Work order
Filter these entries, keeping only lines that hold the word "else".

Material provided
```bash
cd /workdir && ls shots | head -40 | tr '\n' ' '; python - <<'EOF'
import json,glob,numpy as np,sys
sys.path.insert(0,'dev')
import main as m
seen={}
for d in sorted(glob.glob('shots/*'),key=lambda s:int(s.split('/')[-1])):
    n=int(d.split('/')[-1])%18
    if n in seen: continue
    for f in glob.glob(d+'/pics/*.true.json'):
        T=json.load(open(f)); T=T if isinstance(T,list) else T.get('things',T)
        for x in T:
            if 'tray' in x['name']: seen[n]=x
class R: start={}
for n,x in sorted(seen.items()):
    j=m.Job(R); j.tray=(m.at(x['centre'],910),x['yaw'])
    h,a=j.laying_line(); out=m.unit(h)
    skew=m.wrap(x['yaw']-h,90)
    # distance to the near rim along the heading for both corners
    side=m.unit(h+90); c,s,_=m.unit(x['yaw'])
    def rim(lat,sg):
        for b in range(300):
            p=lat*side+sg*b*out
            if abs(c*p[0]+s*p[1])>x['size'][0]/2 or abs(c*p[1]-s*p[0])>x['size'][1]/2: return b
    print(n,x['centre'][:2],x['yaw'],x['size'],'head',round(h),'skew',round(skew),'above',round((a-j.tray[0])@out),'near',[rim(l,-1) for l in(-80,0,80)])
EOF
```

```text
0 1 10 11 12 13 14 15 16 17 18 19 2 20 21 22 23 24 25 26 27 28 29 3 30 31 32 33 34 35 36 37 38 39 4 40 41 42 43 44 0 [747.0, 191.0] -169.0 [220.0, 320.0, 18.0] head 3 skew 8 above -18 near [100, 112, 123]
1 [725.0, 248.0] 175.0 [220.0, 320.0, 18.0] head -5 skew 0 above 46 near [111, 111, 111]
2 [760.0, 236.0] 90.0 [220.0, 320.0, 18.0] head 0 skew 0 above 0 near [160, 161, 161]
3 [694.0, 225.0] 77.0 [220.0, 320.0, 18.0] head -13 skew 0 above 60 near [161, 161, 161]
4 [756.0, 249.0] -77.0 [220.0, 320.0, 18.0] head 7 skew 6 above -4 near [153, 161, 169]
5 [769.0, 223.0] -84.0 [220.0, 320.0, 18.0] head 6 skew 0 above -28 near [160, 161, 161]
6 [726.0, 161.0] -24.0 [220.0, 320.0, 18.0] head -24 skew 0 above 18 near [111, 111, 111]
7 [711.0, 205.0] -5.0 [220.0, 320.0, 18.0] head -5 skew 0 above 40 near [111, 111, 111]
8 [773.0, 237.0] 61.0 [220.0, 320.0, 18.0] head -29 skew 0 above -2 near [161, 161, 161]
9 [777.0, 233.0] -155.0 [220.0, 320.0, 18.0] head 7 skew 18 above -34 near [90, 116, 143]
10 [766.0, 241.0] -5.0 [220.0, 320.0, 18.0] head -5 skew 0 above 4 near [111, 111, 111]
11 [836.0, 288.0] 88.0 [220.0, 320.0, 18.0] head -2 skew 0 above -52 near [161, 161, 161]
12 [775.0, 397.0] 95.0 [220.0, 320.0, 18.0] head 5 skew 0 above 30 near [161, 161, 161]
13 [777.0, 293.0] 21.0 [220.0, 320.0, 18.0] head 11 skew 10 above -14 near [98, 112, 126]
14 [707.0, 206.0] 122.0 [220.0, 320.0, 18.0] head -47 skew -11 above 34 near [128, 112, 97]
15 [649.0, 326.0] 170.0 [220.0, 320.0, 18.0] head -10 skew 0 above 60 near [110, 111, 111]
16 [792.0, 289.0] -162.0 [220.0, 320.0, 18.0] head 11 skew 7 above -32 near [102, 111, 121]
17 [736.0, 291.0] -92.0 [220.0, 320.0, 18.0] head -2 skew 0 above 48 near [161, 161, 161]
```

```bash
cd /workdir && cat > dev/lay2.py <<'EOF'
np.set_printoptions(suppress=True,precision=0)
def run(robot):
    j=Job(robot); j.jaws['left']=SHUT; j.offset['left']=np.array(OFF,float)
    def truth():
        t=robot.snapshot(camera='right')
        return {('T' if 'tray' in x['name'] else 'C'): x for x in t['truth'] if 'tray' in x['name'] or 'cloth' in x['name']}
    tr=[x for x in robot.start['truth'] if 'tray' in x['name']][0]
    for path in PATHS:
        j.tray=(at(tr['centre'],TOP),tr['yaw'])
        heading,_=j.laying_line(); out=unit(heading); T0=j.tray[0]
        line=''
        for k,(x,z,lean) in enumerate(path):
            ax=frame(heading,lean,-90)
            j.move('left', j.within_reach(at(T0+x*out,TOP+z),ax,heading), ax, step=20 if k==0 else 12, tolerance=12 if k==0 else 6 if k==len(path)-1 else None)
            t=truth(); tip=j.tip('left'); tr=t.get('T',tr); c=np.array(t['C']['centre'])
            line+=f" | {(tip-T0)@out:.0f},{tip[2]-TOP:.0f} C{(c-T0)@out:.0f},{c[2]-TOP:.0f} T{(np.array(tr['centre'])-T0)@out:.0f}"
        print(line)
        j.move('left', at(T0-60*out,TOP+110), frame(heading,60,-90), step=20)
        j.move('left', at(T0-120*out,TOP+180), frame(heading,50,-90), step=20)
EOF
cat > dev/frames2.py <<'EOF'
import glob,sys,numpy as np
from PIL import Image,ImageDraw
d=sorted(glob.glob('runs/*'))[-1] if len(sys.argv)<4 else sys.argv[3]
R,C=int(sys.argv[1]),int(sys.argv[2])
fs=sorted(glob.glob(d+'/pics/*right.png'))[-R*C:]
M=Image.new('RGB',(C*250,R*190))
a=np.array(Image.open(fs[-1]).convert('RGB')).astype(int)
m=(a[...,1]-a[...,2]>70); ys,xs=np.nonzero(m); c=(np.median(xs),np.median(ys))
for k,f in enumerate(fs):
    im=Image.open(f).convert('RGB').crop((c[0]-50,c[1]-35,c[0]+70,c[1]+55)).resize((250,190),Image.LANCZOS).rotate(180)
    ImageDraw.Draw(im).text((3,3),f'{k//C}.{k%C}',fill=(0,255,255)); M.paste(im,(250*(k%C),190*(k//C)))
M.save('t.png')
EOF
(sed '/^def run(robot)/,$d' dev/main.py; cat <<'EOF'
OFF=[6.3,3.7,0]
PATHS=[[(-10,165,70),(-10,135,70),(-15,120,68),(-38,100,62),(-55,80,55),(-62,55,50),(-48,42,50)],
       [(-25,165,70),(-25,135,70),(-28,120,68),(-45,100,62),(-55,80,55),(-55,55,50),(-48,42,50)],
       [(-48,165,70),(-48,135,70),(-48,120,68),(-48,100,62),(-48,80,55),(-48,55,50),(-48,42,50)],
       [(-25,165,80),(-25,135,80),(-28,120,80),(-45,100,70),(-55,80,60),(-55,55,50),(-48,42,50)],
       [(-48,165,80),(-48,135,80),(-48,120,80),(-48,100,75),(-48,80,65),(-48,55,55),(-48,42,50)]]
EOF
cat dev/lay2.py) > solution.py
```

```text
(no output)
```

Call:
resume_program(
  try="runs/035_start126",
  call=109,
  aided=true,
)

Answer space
        T=json.load(open(f)); T=T if isinstance(T,list) else T.get('things',T)
        return {('T' if 'tray' in x['name'] else 'C'): x for x in t['truth'] if 'tray' in x['name'] or 'cloth' in x['name']}
            j.move('left', j.within_reach(at(T0+x*out,TOP+z),ax,heading), ax, step=20 if k==0 else 12, tolerance=12 if k==0 else 6 if k==len(path)-1 else None)
d=sorted(glob.glob('runs/*'))[-1] if len(sys.argv)<4 else sys.argv[3]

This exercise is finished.